Lewis has addressed the fact she doesn’t have children in a number of songs, something about which her feelings fluctuate. “The other day I had a visceral reaction to reading that Robert De Niro [just had] a baby and he’s 79. It’s the luxury of being a man or a Peter Pan – I also consider myself to be a sort of Peter Pan figure.” Most of her friends don’t have kids, but now some of the men are reaching their mid-40s and starting families. As a woman on the road for many years, there wasn’t a moment where she felt the need to stop and take care of a child.

“I’d never imagined myself as a bride or a mother. And, of course, there’s a little bit of fear when you come from a relationship like I had with my mom, which was very complex. So I didn’t care, didn’t care, didn’t care, and then when it’s no longer an option, there’s a sense of Fomo. But ultimately, I made this choice. And I’m totally good with it.” Her affection gets lavished on Bobby Rhubarb. “She gets all of my love and I treat her in all the ways I wish my mom had. So I just snuggle the shit out of her.”

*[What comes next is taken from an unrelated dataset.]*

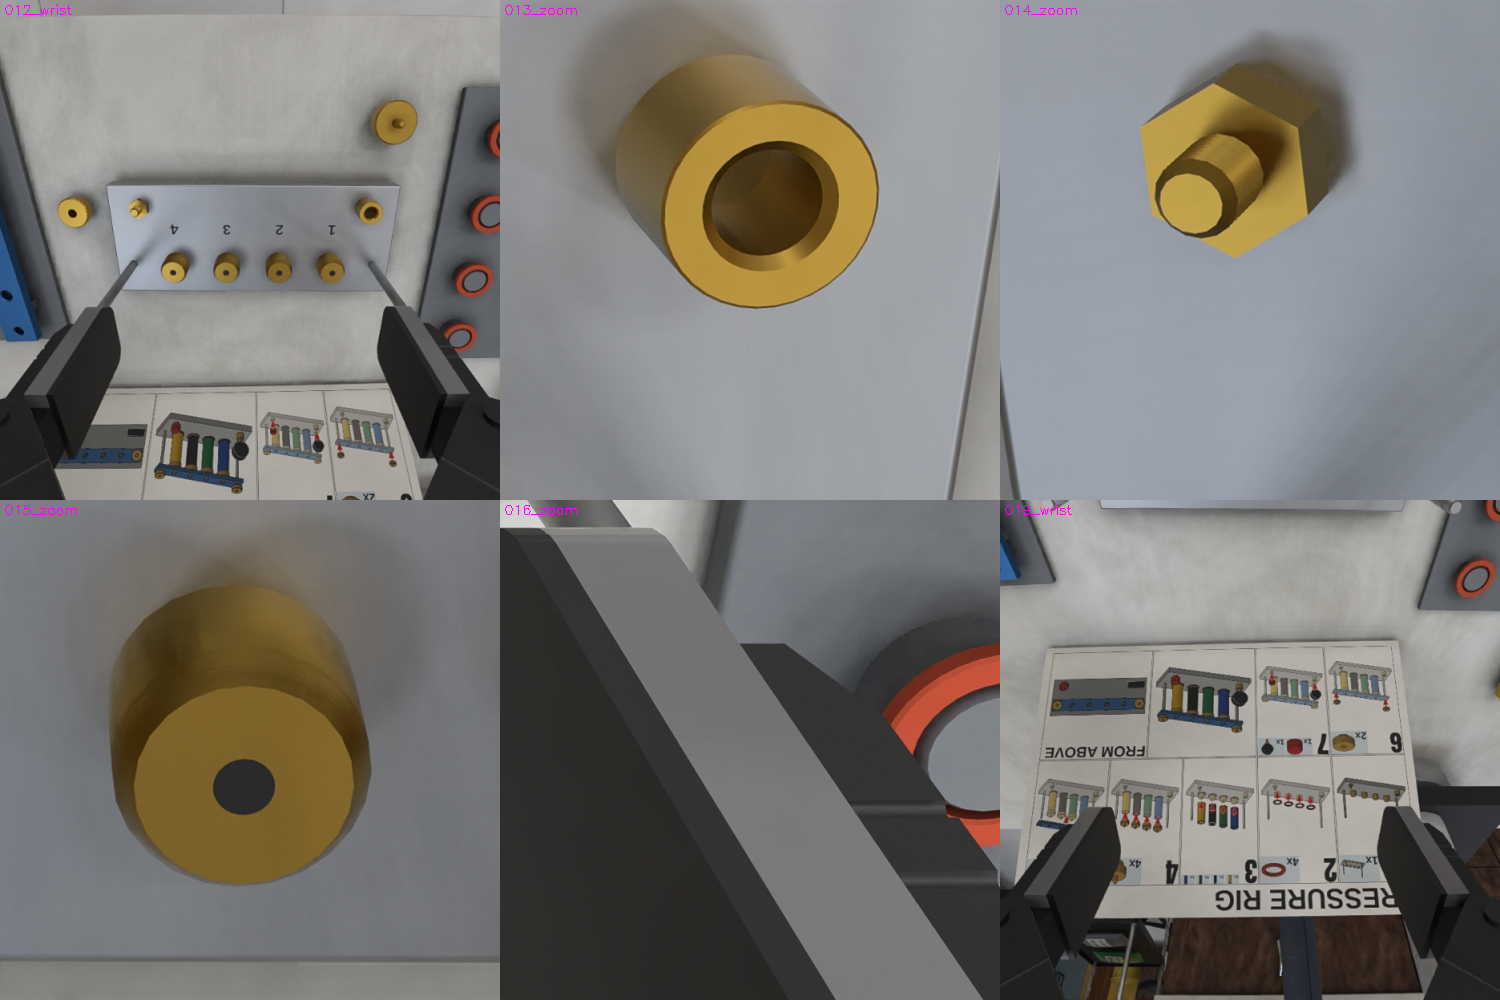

In an interview with the NME a few years ago she talked about how, with confessional songwriting, you “can’t put the worms back in the can”. Are there any songs she wishes she could take back? “No. There are some interviews I wish I could put back in the can – not this one! – where I’m spouting off about cancel culture like a dumdum anyway, but I honour the work. Even songs that have been written about me that aren’t flattering. What you say later in an interview, that’s on you. I’ve talked about some personal things that I really wish I could take back, but no – the work is in amber for ever.”